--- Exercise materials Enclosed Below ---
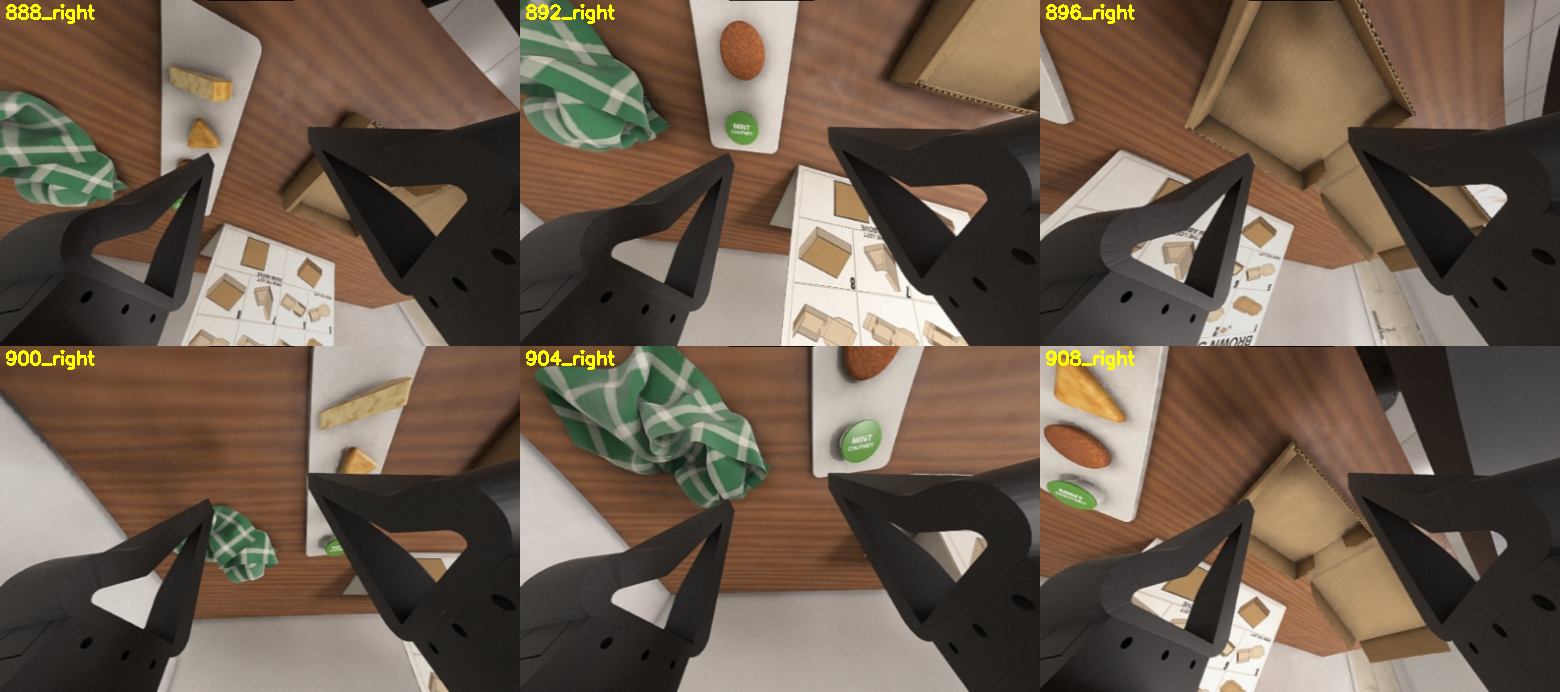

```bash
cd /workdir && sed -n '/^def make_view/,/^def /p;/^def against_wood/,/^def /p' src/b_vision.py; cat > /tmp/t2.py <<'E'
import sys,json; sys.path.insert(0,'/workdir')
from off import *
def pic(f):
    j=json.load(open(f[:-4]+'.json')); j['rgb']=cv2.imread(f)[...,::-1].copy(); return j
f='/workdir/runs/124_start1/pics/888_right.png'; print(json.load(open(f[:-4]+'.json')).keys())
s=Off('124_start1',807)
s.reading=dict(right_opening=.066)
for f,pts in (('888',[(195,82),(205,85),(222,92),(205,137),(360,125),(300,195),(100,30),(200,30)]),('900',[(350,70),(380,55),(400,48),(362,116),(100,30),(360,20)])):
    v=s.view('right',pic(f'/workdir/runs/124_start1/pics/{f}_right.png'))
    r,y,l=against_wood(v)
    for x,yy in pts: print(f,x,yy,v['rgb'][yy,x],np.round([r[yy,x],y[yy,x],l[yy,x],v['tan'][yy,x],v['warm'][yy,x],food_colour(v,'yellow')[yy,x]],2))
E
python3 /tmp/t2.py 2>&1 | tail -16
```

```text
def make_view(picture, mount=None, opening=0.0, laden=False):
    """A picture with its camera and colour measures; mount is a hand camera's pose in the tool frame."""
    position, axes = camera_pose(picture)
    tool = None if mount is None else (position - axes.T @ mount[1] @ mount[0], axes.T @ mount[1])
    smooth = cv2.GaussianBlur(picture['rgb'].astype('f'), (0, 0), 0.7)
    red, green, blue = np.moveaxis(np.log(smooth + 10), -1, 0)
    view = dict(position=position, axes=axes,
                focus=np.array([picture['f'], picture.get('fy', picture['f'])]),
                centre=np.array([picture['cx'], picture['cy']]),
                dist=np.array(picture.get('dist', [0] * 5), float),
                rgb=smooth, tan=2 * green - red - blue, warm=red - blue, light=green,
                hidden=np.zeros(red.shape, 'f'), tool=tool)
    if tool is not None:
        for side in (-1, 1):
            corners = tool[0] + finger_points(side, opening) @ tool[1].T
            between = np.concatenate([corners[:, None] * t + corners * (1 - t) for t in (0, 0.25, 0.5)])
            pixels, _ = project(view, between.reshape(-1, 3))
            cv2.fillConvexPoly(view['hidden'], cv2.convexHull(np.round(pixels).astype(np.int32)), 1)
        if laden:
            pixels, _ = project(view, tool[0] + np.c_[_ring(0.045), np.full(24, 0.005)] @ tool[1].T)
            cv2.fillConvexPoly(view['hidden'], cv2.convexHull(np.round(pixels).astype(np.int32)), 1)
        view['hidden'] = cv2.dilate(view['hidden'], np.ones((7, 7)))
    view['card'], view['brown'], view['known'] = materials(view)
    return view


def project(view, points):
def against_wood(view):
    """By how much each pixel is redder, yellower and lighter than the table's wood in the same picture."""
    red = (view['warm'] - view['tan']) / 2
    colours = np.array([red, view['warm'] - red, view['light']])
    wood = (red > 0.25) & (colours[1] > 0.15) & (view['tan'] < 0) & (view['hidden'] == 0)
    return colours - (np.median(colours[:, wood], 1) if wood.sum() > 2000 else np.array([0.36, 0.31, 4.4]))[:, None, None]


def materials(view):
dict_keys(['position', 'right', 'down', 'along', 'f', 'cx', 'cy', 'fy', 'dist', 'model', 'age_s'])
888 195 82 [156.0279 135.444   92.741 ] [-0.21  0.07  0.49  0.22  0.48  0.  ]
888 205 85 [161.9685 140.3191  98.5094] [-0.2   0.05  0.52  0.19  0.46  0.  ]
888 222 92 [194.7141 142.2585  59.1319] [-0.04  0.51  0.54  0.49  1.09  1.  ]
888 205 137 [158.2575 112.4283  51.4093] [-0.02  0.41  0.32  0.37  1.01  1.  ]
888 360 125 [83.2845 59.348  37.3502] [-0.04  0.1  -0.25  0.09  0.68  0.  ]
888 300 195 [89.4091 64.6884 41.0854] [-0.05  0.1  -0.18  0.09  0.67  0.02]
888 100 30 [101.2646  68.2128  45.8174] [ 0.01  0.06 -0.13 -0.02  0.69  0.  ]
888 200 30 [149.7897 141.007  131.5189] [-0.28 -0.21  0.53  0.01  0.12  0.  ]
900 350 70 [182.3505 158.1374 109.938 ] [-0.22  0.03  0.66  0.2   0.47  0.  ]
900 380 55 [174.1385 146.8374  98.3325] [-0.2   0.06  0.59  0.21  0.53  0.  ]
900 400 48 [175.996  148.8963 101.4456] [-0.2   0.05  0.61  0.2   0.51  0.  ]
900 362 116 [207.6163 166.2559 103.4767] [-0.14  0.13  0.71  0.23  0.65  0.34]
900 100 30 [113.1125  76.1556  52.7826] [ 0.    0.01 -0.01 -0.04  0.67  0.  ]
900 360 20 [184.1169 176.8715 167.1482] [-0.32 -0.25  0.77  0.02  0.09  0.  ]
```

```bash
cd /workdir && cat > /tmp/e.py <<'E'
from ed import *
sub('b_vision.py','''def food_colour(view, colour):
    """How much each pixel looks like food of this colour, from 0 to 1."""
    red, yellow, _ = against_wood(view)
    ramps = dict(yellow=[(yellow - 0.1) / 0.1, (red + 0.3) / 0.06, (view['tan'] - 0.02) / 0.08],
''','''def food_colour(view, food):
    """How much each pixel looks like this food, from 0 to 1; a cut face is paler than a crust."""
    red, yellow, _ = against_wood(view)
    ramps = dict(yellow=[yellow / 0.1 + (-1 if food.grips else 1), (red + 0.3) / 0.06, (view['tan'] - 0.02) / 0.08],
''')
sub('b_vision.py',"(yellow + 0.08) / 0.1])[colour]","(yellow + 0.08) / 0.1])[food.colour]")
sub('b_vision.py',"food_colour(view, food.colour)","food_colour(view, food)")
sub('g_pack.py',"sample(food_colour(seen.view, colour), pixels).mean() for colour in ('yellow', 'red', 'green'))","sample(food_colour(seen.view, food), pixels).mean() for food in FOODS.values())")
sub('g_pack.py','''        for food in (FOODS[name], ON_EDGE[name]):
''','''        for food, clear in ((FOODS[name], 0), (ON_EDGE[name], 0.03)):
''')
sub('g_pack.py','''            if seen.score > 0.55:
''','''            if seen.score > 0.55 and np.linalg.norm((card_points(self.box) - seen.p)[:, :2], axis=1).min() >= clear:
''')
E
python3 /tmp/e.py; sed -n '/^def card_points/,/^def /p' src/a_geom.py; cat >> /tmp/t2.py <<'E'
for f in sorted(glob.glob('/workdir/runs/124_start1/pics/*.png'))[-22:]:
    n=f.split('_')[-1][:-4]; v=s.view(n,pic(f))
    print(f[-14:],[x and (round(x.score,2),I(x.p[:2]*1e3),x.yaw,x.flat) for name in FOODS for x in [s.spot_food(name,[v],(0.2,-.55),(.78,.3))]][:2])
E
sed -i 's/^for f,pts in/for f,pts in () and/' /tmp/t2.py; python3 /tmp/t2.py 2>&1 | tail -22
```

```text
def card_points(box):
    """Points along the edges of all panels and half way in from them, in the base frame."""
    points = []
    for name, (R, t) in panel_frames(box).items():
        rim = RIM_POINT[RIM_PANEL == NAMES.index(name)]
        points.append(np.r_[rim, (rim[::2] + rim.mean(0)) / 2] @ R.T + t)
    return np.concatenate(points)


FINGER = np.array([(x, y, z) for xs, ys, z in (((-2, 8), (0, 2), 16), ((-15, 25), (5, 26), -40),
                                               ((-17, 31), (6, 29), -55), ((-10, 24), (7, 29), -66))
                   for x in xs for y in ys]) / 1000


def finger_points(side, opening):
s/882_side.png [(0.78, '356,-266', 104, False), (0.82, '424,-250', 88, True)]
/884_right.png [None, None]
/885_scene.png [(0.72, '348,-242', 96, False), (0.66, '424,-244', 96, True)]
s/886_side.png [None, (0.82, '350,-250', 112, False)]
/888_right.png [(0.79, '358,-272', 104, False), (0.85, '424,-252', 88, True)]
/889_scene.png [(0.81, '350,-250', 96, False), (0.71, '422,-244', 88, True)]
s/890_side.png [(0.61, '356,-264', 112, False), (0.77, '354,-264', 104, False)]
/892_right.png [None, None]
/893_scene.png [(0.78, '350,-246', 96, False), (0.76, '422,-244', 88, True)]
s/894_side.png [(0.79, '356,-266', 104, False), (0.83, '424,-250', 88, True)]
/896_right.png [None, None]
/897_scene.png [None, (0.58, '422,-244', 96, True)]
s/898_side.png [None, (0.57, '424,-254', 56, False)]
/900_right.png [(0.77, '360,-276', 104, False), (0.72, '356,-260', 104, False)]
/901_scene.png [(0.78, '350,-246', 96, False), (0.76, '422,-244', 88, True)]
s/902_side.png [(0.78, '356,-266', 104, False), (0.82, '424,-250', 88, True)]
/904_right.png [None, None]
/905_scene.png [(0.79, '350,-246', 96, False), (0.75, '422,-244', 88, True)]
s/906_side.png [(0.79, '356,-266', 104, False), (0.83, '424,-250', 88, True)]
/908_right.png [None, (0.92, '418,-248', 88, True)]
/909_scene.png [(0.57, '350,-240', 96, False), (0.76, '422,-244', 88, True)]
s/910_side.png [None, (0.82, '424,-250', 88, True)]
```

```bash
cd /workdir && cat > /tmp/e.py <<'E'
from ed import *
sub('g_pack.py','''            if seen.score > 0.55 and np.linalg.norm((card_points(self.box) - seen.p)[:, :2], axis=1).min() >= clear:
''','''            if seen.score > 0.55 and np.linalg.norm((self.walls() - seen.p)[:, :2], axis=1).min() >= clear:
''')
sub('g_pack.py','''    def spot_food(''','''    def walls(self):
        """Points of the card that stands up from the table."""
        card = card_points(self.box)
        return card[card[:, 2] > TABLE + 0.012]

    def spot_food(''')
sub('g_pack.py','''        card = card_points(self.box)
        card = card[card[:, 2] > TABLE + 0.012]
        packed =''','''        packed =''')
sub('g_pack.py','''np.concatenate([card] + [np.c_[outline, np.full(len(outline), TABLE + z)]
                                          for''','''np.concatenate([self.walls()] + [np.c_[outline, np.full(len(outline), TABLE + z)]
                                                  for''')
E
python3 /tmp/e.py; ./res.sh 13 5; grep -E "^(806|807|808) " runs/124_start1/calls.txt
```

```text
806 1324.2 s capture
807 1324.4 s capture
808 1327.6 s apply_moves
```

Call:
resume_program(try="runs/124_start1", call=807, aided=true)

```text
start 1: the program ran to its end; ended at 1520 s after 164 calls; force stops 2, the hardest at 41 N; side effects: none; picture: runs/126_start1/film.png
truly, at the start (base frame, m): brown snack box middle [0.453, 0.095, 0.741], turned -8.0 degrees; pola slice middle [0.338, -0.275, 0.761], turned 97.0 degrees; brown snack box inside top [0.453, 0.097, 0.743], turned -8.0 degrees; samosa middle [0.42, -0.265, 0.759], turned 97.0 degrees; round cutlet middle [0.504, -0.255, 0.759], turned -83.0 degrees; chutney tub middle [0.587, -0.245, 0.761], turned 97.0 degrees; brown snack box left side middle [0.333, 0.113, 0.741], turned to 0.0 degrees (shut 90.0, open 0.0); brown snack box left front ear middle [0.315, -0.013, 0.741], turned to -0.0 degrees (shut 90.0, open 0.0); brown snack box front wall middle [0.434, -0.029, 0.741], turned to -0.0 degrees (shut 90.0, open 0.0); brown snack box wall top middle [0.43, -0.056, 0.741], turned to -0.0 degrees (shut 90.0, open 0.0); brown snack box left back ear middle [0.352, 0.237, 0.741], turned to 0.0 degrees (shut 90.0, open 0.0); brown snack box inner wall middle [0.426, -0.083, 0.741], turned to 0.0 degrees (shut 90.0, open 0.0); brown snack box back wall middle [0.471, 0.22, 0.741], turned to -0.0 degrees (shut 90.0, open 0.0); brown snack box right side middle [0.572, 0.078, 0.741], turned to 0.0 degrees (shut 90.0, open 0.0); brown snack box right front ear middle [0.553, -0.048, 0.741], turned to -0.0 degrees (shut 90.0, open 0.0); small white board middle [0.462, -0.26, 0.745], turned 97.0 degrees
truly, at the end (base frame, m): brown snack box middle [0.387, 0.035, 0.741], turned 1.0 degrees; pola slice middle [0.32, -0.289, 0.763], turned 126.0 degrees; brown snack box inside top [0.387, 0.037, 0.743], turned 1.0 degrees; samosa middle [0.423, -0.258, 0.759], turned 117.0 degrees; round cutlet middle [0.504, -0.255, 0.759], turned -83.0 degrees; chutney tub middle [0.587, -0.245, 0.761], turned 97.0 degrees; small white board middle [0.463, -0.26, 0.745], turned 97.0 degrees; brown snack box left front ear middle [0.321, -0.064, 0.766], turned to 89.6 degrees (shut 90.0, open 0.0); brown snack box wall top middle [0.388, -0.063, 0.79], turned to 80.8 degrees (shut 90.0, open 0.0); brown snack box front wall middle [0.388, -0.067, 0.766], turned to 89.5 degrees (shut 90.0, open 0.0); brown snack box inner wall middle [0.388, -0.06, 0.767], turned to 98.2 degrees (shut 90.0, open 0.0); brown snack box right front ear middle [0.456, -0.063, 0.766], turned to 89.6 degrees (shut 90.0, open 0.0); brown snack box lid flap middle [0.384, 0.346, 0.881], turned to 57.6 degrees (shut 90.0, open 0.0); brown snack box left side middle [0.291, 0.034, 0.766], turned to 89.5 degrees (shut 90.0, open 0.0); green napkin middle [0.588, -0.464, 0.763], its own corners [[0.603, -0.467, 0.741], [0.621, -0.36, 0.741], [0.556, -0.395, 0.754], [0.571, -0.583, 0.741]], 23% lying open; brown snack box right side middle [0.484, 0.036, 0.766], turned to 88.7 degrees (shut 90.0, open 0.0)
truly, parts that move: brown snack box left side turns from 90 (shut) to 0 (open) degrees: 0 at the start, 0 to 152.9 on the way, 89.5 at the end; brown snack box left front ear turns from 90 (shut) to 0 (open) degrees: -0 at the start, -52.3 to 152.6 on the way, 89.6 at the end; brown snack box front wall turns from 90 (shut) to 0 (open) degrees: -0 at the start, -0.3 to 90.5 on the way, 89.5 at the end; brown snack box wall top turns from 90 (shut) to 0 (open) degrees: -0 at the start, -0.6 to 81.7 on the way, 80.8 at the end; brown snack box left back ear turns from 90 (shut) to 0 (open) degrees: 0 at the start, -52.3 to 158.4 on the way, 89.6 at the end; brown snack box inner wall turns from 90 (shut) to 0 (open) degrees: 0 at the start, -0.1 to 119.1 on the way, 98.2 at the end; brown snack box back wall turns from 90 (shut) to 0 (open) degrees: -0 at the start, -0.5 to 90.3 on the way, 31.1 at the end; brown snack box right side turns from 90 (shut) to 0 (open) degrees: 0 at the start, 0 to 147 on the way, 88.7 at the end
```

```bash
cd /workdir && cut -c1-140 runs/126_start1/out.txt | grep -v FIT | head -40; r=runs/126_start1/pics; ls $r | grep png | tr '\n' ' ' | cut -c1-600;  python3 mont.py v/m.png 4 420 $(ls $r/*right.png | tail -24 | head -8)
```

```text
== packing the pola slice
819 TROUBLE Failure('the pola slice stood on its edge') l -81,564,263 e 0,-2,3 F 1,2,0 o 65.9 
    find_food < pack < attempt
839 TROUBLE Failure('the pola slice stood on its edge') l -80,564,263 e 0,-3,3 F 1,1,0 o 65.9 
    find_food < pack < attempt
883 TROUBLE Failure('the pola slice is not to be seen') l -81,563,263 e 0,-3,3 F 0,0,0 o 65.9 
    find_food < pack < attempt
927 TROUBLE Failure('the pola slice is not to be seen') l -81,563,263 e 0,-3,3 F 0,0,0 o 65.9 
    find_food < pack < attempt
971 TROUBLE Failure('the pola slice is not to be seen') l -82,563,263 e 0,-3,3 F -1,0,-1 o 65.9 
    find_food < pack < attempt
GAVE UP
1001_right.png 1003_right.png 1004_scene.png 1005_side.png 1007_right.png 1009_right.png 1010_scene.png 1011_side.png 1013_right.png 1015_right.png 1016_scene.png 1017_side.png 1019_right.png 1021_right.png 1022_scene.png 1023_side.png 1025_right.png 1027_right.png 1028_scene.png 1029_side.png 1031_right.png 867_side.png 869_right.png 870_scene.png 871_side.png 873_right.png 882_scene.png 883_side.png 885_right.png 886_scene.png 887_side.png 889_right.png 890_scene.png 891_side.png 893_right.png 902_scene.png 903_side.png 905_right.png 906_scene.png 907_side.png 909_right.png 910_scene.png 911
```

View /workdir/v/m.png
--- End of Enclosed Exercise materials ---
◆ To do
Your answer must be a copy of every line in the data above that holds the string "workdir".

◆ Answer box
cd /workdir && sed -n '/^def make_view/,/^def /p;/^def against_wood/,/^def /p' src/b_vision.py; cat > /tmp/t2.py <<'E'
import sys,json; sys.path.insert(0,'/workdir')
f='/workdir/runs/124_start1/pics/888_right.png'; print(json.load(open(f[:-4]+'.json')).keys())
    v=s.view('right',pic(f'/workdir/runs/124_start1/pics/{f}_right.png'))
cd /workdir && cat > /tmp/e.py <<'E'
for f in sorted(glob.glob('/workdir/runs/124_start1/pics/*.png'))[-22:]:
cd /workdir && cat > /tmp/e.py <<'E'
cd /workdir && cut -c1-140 runs/126_start1/out.txt | grep -v FIT | head -40; r=runs/126_start1/pics; ls $r | grep png | tr '\n' ' ' | cut -c1-600;  python3 mont.py v/m.png 4 420 $(ls $r/*right.png | tail -24 | head -8)
View /workdir/v/m.png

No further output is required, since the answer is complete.